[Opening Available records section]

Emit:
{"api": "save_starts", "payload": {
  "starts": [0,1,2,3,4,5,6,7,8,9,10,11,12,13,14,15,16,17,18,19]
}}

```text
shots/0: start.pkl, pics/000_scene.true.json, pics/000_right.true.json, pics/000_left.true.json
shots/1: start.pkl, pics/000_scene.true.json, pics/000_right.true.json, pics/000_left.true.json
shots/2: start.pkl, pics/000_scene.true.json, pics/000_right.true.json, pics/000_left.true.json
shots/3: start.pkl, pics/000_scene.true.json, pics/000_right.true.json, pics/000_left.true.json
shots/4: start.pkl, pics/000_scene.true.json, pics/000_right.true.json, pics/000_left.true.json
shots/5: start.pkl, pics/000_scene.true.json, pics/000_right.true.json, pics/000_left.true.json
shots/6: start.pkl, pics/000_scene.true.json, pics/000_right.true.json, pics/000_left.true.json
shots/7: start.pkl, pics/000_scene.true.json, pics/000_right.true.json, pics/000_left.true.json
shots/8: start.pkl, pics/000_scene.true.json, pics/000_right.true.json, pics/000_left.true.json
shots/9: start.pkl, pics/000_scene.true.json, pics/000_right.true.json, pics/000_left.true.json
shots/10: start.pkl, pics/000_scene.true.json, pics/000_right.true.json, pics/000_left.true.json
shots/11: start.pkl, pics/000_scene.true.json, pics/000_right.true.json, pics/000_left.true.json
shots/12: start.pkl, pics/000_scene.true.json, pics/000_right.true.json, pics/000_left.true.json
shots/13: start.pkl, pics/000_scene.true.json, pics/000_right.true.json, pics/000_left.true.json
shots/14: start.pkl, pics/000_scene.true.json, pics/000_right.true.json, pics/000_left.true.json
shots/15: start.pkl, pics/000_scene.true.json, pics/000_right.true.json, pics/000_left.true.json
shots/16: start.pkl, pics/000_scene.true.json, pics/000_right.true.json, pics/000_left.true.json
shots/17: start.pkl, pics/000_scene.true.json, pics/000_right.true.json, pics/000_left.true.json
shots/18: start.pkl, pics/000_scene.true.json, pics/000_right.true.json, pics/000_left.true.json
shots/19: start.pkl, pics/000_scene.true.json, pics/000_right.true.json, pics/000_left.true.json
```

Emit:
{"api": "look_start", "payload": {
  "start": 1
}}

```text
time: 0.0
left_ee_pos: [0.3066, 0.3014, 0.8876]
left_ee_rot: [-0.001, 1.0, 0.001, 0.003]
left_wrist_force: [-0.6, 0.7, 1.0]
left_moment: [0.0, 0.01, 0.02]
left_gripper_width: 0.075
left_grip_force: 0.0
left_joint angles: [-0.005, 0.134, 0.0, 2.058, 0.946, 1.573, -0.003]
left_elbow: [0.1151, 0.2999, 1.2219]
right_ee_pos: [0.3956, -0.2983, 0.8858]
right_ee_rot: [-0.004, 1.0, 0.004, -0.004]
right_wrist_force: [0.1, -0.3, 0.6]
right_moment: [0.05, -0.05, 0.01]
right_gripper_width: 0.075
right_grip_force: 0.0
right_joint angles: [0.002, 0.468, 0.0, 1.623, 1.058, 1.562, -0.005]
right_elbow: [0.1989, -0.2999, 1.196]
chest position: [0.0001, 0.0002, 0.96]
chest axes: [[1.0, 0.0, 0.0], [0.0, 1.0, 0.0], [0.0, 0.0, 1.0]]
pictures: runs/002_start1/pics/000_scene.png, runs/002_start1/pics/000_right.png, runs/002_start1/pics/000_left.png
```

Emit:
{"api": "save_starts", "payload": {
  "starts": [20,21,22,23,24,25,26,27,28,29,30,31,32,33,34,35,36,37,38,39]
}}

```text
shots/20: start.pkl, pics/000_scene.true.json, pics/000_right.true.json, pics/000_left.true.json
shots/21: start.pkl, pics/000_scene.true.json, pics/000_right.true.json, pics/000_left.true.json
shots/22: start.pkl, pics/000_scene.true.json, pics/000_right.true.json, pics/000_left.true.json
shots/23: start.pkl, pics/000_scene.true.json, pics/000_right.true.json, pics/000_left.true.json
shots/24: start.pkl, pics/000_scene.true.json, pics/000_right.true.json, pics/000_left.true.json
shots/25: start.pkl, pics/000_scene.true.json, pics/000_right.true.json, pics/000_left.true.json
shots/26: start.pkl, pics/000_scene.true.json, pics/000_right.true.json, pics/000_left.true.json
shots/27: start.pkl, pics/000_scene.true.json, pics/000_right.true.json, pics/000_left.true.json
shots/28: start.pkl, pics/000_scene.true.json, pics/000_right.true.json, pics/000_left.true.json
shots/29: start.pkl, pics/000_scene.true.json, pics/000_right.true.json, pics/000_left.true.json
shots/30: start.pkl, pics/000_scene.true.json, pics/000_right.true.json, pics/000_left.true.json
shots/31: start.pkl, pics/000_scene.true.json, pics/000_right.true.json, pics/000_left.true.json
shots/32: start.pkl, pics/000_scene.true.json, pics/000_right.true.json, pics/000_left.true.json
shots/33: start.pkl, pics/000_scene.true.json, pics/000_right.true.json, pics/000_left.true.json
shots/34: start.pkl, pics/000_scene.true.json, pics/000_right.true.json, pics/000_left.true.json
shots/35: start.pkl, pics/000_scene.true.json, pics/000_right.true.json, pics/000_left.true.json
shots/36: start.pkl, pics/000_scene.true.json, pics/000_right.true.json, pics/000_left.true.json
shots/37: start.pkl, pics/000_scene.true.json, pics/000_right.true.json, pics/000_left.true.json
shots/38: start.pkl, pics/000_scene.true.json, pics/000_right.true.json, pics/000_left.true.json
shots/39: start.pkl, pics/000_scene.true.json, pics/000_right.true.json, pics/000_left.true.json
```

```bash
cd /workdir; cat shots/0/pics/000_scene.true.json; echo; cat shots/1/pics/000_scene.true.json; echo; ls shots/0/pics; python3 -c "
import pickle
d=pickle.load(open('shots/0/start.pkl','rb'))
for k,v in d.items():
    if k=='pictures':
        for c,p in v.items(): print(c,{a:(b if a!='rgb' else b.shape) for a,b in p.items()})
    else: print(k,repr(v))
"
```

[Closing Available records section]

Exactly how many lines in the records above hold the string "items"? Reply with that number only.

2